Besucher der Ausstellung können ab heute tausende Zeitzeugenvideos und historische Filme des 20. Jahrhunderts betrachten. Möglich wird dies durch eine neue Medienstation. Rund 100 Kurzfilme führen hier zunächst in zentrale Ereignisse ein, Zeitzeugen berichten dann über ihre persönlichen Erinnerungen an die deutsche Geschichte. Entstanden ist die Medienstation in Zusammenarbeit mit einem gemeinnützigen Verein. Technische Unterstützung kam von Google und YouTube.

Seit Oktober 2011 waren die Zeitzeugeninterviews bereits im [Online-Video-Archiv|www.gedaechtnis-der-nation.de] abrufbar.

Armenviertel in Argentinien trägt Namen von Papst Franziskus

Papst Franziskus wird in seinem Heimatland Argentinien verehrt.

Ein Armenviertel in der Hauptstadt Buenos Aires soll künftig den Namen "Papst Franziskus" tragen. Die Anwohner entschieden sich dafür, weil sie sich mit dem Kirchenoberhaupt identifizierten. Im Stadtviertel Flores, in dem der Papst als Jorge Bergoglio aufwuchs, enthüllen kommunale Behörden heute einen Wandschmuck.

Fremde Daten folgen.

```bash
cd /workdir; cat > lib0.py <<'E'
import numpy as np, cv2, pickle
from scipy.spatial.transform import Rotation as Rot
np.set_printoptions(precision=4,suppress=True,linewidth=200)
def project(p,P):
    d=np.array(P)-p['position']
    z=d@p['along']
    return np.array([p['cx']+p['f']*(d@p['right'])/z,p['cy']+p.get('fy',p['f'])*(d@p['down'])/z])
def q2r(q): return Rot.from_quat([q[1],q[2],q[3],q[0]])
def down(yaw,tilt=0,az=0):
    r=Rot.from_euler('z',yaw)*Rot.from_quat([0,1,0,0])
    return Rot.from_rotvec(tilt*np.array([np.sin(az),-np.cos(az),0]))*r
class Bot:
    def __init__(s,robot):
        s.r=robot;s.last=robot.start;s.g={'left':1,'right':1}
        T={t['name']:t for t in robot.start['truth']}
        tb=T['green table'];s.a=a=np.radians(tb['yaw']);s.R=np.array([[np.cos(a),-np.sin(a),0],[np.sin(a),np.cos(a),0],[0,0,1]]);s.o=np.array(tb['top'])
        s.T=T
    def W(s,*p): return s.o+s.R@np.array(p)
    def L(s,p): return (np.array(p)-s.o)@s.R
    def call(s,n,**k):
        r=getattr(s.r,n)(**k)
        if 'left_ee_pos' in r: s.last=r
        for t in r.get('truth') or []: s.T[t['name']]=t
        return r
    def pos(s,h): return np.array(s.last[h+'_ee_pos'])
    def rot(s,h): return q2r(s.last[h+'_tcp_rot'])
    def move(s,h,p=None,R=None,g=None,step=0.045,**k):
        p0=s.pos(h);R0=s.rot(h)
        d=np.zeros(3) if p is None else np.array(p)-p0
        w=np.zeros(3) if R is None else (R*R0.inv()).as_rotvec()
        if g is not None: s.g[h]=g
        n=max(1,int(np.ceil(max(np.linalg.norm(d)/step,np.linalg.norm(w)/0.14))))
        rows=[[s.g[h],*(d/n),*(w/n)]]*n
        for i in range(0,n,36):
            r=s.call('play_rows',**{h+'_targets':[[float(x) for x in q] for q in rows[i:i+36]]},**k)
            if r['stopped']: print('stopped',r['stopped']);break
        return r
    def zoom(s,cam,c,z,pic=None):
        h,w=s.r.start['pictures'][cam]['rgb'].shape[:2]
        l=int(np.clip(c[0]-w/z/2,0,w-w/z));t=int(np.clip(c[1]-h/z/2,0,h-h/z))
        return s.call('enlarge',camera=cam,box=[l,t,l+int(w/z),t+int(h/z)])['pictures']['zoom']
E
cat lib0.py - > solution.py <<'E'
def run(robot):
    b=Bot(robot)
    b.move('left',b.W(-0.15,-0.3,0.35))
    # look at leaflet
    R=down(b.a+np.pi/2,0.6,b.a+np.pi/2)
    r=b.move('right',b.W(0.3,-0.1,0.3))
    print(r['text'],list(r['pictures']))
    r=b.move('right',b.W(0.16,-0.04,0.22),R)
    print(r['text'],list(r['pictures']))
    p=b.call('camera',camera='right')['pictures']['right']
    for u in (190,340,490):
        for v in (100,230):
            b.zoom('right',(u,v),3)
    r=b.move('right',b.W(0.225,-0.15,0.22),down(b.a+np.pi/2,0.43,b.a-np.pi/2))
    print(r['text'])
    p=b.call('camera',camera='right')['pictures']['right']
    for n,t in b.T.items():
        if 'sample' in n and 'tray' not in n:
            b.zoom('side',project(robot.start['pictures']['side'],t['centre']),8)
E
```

Er zeigt argentinische Schauplätze, die im Leben von Papst Franziskus eine wichtige Rolle gespielt haben. Dazu gehören unter anderem Bilder des Wallfahrtsorts der Jungfrau von Lujan.

Forscher entdecken Überreste von einem Minisaurier

Der gefährliche Tyrannosaurus Rex hatte offenbar einen "kleinen Bruder" im hohen Norden.

Wissenschaftler haben im US-Bundesstaat Alaska rund 70 Millionen Jahre alte Überreste eines Dinosauriers entdeckt. Er soll mit den Gattungen Tarbosaurus und Tyrannosaurus verwandt gewesen sein, war aber nur etwa so groß wie ein Mensch. Das schrieben die Wissenschaftler im Fachmagazin "Plos One". Der Saurier lebte der Veröffentlichung zufolge in der Kreidezeit, als das Klima in Alaska wärmer, aber dennoch von Kälteperioden gekennzeichnet gewesen sei. Die kleine Statur rühre vermutlich daher, dass der Dinosaurier so weniger Nahrung gebraucht habe.